This paper focuses on investigating the learning operators for identifying weak solutions to the Navier-Stokes equations. Our objective is to establish a connection between the initial data as input and the weak solution as output. To achieve this, we employ a combination of deep learning methods and compactness argument to derive learning operators for weak solutions for any large initial data in 2D, and for low-dimensional initial data in 3D. Additionally, we utilize the universal approximation theorem to derive a lower bound on the number of sensors required to achieve accurate identification of weak solutions to the Navier-Stokes equations.
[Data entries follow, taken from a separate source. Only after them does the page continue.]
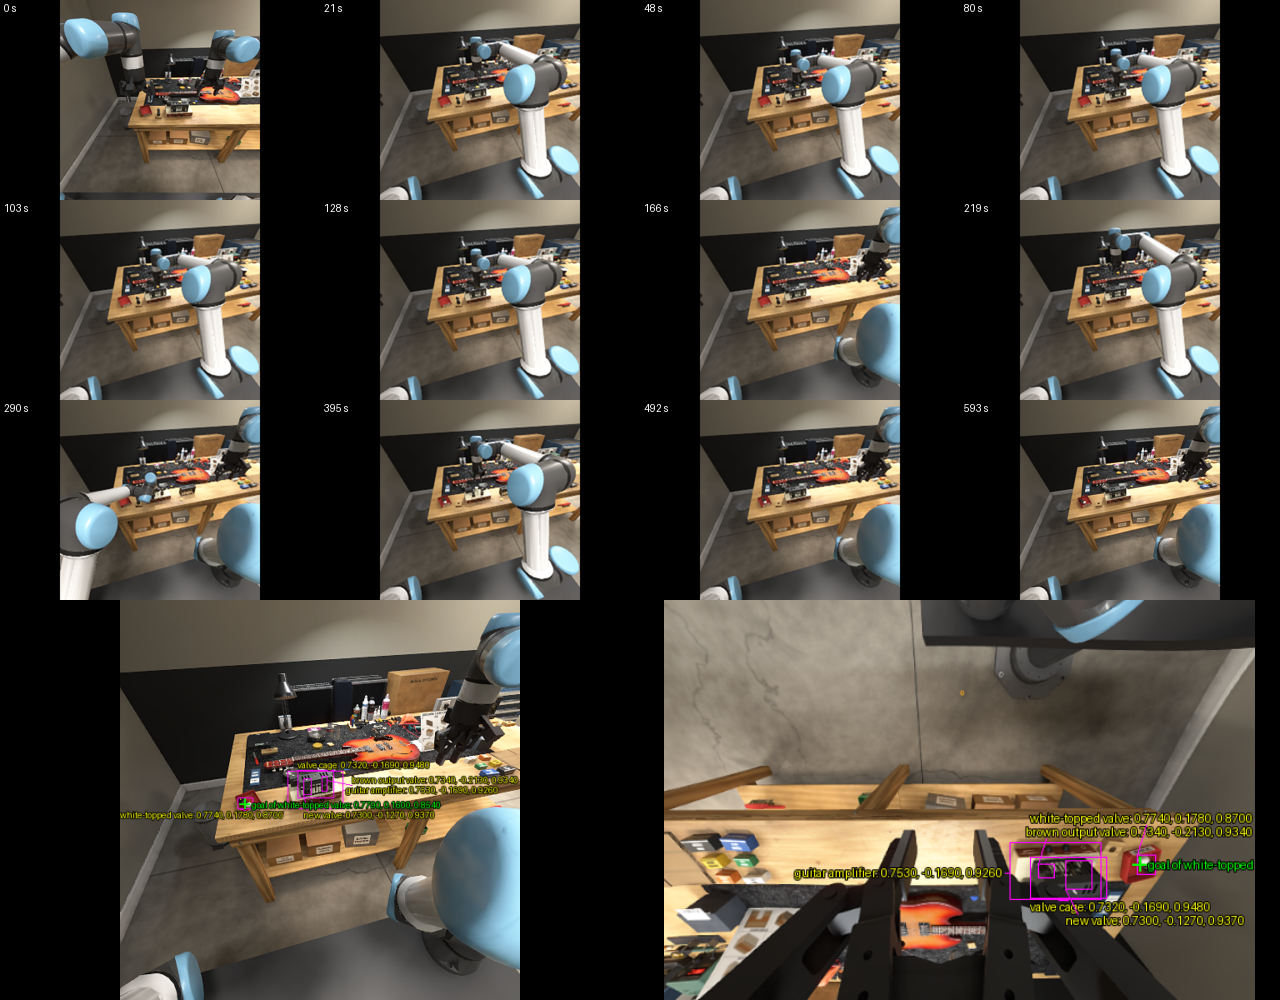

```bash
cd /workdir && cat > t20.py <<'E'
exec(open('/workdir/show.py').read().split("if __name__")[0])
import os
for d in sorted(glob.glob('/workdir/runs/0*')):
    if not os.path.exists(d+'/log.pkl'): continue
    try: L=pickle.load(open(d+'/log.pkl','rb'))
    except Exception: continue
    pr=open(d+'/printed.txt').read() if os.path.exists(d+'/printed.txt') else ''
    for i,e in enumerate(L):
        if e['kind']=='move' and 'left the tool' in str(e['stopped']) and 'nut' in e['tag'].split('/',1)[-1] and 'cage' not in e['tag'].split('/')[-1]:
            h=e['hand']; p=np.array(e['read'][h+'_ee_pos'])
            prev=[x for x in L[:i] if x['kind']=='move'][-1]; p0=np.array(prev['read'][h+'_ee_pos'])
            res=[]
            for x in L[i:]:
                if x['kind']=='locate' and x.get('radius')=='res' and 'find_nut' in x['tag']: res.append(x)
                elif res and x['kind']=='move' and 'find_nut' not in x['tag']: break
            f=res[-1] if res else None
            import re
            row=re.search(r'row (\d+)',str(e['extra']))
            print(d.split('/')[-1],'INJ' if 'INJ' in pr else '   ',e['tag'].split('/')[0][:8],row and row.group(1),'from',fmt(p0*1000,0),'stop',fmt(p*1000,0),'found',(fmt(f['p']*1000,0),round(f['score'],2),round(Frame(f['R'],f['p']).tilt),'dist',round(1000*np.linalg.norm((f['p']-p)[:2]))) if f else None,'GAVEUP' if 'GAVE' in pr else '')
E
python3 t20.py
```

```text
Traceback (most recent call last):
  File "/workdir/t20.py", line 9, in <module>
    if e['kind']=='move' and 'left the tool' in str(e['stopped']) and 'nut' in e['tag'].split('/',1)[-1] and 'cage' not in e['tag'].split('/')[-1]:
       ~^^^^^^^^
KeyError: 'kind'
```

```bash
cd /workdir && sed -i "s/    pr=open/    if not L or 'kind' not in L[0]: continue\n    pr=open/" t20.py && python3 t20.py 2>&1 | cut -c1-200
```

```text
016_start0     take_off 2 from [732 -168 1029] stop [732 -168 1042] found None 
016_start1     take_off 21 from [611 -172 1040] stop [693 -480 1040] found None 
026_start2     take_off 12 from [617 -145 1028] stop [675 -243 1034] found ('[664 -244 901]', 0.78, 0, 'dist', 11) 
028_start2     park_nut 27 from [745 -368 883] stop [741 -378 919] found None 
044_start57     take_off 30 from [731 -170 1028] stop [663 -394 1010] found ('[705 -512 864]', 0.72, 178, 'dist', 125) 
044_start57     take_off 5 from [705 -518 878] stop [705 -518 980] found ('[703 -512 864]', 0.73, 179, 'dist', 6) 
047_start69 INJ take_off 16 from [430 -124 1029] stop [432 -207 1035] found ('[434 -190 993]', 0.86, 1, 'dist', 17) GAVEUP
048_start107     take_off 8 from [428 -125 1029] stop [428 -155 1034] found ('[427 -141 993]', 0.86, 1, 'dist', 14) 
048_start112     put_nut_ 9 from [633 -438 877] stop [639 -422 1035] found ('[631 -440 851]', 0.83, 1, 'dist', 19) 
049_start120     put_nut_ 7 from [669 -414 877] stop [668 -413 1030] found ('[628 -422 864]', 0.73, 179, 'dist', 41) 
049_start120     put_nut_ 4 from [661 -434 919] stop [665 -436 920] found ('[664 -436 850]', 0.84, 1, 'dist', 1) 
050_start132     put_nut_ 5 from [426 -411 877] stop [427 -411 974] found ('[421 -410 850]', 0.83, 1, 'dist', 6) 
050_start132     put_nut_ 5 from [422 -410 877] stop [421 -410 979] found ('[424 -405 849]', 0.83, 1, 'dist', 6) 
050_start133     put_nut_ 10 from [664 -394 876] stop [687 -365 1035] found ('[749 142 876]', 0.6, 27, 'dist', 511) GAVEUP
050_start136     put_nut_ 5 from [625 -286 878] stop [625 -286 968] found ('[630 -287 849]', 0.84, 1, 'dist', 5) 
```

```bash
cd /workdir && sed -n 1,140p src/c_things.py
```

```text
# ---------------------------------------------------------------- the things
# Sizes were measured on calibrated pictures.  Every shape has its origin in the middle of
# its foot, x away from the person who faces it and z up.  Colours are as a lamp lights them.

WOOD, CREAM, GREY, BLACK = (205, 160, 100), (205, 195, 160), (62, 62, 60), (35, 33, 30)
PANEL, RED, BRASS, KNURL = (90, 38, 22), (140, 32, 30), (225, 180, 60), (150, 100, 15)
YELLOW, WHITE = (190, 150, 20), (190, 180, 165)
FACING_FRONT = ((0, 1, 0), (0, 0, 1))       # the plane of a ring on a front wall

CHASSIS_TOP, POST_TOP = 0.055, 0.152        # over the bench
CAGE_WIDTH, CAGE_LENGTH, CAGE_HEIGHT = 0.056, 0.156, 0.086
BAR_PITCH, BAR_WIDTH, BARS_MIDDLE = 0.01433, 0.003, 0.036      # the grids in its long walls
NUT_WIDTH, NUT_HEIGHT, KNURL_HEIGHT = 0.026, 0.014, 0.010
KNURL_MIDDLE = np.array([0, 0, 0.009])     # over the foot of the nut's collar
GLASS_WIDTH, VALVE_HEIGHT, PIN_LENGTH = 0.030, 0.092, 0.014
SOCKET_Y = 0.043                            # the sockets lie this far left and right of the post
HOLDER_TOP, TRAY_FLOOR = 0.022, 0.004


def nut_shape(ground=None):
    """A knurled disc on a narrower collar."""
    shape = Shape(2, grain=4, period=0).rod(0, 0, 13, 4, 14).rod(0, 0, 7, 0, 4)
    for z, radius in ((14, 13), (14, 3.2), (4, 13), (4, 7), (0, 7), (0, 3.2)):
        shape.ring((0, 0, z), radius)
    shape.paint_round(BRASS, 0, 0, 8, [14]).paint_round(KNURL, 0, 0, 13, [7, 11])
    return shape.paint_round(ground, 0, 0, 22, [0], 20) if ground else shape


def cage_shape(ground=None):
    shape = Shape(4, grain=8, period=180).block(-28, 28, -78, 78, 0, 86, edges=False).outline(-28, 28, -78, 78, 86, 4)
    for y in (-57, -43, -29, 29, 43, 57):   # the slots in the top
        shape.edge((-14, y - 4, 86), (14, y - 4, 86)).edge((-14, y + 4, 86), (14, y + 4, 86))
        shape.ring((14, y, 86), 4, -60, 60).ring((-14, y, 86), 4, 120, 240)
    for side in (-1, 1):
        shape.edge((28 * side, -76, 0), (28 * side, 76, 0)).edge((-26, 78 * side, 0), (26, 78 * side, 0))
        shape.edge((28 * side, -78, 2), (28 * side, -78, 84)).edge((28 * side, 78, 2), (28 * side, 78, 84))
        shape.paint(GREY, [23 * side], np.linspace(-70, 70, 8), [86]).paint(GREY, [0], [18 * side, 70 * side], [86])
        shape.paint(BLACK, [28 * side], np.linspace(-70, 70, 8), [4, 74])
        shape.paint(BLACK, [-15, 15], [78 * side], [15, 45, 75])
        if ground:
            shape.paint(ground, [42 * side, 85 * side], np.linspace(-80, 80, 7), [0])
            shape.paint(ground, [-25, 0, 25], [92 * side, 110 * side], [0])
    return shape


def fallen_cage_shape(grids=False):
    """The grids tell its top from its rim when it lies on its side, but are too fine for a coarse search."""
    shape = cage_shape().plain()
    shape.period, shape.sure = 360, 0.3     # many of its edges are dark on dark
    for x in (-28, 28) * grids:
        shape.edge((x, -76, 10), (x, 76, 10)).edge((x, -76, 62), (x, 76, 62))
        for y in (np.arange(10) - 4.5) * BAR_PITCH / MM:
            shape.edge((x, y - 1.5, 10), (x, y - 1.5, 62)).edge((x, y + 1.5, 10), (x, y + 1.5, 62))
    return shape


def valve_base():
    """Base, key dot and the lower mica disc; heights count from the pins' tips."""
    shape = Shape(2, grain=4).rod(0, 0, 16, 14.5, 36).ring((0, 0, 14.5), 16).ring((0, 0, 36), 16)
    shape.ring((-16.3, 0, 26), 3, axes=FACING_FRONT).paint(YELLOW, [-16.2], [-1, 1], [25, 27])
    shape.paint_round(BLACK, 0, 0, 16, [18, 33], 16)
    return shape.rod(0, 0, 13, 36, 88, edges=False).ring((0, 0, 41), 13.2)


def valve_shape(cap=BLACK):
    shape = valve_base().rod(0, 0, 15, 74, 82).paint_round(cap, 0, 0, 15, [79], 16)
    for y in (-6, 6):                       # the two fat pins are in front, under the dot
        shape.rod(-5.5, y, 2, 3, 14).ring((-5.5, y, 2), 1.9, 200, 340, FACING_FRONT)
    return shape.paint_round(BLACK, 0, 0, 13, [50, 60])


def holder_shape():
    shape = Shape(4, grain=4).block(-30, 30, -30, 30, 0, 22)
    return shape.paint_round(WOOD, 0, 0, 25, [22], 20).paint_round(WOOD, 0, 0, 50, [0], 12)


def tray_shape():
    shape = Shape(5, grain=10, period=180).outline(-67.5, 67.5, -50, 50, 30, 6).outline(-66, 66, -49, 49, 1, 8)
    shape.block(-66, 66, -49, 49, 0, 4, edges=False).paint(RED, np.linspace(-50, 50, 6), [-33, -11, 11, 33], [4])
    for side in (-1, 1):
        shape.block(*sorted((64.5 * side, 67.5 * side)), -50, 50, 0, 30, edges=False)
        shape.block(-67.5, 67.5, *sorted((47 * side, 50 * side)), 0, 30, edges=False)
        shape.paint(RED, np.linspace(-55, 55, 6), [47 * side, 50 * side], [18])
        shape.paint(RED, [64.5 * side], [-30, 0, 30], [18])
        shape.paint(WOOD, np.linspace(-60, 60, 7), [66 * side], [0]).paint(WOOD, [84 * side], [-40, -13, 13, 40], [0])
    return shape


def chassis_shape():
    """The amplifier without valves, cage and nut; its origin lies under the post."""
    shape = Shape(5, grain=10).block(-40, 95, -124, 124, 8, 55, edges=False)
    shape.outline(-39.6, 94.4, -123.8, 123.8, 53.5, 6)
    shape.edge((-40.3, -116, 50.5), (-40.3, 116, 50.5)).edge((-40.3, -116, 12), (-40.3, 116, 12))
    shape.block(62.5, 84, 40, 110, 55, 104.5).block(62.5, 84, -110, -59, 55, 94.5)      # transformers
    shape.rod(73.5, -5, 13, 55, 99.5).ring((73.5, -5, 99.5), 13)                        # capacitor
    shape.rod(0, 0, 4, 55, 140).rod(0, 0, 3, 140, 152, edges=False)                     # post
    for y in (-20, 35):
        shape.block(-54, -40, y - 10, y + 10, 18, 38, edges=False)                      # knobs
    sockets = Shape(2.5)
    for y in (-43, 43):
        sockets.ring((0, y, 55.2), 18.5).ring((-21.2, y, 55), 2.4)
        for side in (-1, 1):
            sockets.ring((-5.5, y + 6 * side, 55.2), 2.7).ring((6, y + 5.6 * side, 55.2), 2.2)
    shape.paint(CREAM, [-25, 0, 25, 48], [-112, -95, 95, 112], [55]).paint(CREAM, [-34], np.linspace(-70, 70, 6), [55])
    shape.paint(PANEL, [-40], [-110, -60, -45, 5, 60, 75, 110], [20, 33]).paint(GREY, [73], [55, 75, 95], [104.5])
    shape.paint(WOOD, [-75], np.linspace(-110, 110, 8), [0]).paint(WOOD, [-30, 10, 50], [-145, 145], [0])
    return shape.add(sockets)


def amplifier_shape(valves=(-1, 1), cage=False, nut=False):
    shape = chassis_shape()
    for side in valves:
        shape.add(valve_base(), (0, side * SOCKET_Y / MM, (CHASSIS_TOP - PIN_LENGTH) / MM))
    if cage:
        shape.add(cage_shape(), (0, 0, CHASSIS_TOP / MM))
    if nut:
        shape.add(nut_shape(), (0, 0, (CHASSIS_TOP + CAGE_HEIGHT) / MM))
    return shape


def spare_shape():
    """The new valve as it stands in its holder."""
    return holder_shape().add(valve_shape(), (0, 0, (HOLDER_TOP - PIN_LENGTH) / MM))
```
Our results demonstrate the potential of using deep learning techniques to address challenges in the study of fluid mechanics, particularly in identifying weak solutions to the Navier-Stokes equations.

翻译：本文聚焦于研究识别Navier-Stokes方程弱解的算子。我们的目标是在作为输入的初始数据与作为输出的弱解之间建立联系。为此，我们结合深度学习方法与紧致性论证，推导出适用于二维任意大初始数据及三维低维初始数据的弱解学习算子。此外，我们利用通用逼近定理，推导出实现Navier-Stokes方程弱解准确识别所需传感器数量的下限。结果表明，深度学习方法在应对流体力学研究挑战（尤其是识别Navier-Stokes方程弱解）中具有潜在应用价值。